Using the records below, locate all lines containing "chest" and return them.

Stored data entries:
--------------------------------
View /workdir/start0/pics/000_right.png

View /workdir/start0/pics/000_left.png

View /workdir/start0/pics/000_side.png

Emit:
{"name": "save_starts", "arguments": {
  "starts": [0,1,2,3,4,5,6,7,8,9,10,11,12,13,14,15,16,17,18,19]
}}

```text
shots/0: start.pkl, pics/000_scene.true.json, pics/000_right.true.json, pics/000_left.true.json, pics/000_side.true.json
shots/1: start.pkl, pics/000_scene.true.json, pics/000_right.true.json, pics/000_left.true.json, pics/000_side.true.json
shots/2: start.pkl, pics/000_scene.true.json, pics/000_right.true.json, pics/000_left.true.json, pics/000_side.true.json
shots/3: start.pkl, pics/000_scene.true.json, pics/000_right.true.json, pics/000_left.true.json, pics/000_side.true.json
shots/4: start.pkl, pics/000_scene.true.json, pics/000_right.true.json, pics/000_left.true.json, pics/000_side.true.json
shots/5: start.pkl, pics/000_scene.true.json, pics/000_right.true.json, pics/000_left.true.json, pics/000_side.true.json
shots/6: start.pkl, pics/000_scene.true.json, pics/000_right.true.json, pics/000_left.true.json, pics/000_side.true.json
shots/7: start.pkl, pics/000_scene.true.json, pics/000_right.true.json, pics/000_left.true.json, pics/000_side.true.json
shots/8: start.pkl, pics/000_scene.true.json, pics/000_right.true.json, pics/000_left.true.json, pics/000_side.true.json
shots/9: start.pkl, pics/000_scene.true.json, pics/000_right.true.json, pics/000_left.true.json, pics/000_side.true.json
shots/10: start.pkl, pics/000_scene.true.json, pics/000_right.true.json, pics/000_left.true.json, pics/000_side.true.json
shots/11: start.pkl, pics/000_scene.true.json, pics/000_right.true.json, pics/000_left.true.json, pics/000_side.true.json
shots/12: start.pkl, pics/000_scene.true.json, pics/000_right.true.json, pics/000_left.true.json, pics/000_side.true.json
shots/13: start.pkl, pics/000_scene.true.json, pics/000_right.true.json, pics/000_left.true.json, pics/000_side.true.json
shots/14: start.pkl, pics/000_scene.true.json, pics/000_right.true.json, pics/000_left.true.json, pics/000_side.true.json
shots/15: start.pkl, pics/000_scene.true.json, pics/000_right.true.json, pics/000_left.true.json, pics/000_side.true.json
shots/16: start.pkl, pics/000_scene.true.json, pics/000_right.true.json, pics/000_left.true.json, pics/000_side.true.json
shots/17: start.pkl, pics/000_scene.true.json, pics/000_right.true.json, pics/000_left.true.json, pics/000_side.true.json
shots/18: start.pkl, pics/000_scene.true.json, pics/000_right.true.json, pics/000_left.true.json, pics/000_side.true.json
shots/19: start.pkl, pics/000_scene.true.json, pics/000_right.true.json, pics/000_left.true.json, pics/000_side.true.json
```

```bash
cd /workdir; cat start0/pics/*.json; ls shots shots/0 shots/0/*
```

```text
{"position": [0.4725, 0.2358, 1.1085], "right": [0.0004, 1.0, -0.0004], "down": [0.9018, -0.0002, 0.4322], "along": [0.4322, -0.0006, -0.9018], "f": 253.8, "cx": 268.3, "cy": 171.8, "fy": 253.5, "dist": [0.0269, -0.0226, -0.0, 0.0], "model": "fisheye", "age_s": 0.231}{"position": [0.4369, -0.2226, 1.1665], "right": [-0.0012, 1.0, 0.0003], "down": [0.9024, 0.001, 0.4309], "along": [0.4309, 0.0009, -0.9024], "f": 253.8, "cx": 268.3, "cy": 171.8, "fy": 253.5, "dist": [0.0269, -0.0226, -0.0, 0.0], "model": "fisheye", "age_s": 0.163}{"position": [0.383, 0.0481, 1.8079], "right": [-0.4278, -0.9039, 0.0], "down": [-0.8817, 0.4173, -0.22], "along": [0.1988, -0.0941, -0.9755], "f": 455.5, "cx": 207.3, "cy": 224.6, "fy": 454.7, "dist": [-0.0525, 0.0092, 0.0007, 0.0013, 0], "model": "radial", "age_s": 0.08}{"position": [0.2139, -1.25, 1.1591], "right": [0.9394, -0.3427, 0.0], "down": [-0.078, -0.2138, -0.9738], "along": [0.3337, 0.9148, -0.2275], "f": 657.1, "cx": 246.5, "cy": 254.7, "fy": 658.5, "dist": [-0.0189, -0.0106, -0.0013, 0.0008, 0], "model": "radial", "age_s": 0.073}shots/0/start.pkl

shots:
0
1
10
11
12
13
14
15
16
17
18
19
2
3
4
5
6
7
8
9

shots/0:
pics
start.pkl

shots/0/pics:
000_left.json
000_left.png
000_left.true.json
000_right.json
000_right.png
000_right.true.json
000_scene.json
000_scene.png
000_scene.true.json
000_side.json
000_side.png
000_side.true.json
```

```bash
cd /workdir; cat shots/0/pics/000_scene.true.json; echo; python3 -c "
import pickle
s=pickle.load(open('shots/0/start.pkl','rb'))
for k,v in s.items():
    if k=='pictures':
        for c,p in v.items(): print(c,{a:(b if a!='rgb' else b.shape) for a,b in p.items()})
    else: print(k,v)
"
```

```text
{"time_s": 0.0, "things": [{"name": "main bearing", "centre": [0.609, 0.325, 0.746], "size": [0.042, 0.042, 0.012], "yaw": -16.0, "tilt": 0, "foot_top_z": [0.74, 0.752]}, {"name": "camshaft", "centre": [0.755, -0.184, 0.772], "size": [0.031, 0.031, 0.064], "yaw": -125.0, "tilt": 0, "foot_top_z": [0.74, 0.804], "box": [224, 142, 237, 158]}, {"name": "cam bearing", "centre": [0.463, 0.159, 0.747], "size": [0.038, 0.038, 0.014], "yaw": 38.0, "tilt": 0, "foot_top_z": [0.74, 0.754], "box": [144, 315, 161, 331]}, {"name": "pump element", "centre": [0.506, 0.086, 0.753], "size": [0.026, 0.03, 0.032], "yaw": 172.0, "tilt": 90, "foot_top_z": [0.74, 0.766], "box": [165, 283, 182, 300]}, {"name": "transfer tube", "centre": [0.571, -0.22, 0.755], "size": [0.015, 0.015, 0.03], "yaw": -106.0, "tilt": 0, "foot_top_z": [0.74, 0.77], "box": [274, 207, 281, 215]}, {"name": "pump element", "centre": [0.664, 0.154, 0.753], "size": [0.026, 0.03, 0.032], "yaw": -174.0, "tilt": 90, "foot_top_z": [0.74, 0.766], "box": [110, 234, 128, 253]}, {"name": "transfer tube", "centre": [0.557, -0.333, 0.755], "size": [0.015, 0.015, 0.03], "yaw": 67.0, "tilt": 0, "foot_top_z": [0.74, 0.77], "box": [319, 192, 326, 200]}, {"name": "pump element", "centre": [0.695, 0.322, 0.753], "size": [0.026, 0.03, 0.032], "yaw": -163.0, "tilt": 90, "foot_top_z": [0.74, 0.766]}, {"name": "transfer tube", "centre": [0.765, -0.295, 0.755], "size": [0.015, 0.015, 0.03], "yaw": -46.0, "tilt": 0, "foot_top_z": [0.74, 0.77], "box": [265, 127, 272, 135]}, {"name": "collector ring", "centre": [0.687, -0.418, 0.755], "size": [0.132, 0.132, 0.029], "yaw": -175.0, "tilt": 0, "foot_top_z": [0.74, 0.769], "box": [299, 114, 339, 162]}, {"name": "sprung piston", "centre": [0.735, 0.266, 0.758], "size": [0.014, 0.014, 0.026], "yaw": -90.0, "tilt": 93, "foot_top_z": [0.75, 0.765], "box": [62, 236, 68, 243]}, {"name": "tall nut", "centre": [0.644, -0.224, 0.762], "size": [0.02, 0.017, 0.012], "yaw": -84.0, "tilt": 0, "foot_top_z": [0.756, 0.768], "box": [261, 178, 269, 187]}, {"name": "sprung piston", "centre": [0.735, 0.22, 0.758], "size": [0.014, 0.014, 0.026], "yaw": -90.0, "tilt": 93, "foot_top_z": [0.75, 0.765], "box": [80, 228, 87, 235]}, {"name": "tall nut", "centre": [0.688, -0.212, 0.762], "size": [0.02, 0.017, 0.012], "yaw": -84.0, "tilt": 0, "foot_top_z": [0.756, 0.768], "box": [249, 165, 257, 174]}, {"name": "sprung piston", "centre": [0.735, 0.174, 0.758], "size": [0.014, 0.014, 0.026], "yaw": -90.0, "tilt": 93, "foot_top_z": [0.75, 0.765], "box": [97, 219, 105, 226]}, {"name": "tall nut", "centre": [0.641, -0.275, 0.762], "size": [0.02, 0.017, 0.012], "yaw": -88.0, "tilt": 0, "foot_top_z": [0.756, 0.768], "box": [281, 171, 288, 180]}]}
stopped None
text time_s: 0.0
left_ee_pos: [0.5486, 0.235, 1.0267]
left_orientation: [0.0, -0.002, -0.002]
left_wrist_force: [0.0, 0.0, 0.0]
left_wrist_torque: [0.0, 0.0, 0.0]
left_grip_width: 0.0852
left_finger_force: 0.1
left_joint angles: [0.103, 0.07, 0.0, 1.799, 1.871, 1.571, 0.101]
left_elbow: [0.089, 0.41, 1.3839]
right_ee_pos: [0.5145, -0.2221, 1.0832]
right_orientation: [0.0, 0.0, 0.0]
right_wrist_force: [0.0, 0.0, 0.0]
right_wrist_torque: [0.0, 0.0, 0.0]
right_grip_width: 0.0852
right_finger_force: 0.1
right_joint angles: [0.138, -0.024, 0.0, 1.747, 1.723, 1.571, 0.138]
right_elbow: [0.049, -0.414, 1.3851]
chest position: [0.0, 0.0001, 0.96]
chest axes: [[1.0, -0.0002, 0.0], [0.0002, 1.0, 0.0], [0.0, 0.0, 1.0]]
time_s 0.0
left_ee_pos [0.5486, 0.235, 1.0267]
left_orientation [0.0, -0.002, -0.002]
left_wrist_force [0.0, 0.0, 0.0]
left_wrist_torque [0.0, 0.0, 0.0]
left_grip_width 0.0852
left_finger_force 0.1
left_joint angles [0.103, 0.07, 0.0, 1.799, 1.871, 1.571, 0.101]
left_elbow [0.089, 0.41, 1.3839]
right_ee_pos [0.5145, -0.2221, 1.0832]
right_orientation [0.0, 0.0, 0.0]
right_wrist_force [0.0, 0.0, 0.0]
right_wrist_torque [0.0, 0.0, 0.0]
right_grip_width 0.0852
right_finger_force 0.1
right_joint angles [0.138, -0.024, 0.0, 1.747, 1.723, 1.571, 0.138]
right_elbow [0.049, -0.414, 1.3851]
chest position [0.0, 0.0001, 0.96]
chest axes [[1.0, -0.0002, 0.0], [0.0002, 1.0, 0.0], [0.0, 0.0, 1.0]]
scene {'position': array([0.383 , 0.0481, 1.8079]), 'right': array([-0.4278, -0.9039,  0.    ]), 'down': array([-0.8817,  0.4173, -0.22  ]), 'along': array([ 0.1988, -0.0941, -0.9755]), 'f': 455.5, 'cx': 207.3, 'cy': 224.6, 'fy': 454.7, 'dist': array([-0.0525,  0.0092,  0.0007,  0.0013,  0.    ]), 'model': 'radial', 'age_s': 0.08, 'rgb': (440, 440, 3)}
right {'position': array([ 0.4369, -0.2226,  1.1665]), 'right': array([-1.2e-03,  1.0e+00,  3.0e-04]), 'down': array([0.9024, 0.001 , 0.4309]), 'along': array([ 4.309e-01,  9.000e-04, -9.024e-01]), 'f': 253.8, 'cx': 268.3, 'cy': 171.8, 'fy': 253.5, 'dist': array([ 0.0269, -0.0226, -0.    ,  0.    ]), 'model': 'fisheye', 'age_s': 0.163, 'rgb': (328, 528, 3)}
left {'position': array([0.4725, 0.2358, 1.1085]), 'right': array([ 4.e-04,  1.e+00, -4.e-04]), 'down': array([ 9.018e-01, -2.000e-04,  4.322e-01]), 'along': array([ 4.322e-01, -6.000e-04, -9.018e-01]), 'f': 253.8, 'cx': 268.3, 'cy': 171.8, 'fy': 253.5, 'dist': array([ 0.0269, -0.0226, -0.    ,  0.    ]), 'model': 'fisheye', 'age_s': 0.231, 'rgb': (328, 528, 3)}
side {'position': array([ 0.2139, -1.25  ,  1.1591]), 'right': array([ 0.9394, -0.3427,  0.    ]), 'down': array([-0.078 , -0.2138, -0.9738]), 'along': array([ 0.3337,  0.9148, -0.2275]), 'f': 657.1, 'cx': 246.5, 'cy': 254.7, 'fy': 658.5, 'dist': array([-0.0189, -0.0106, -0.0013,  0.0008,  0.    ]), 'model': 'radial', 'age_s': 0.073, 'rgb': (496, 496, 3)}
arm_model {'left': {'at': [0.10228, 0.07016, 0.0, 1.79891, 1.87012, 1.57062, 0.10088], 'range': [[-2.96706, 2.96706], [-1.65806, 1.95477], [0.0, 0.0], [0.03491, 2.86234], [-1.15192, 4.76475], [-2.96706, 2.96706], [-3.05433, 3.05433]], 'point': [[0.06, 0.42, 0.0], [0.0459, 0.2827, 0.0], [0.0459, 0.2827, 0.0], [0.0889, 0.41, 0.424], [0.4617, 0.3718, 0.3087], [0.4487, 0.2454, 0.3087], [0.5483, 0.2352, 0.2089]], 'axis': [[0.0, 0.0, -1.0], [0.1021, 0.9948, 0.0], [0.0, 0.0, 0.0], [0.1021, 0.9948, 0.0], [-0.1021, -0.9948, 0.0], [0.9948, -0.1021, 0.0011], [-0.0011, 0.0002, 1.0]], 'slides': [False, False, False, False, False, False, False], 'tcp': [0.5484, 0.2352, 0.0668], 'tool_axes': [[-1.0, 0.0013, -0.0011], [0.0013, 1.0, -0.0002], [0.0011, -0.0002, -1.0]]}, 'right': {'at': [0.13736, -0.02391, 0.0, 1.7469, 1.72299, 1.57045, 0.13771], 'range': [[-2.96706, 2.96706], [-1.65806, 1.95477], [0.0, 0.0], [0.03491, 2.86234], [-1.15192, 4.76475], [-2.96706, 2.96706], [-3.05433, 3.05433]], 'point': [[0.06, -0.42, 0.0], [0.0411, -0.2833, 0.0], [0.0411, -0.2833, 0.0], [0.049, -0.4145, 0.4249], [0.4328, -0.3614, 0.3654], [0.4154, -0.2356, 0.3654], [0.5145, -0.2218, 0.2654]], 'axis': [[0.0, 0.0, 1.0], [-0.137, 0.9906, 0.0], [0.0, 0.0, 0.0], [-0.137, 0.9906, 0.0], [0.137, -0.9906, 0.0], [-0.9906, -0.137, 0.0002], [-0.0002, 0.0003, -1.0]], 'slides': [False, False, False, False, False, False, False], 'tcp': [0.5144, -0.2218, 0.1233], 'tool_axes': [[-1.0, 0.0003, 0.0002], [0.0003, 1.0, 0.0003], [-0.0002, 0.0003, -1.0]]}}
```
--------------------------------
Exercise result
chest position: [0.0, 0.0001, 0.96]
chest axes: [[1.0, -0.0002, 0.0], [0.0002, 1.0, 0.0], [0.0, 0.0, 1.0]]
chest position [0.0, 0.0001, 0.96]
chest axes [[1.0, -0.0002, 0.0], [0.0002, 1.0, 0.0], [0.0, 0.0, 1.0]]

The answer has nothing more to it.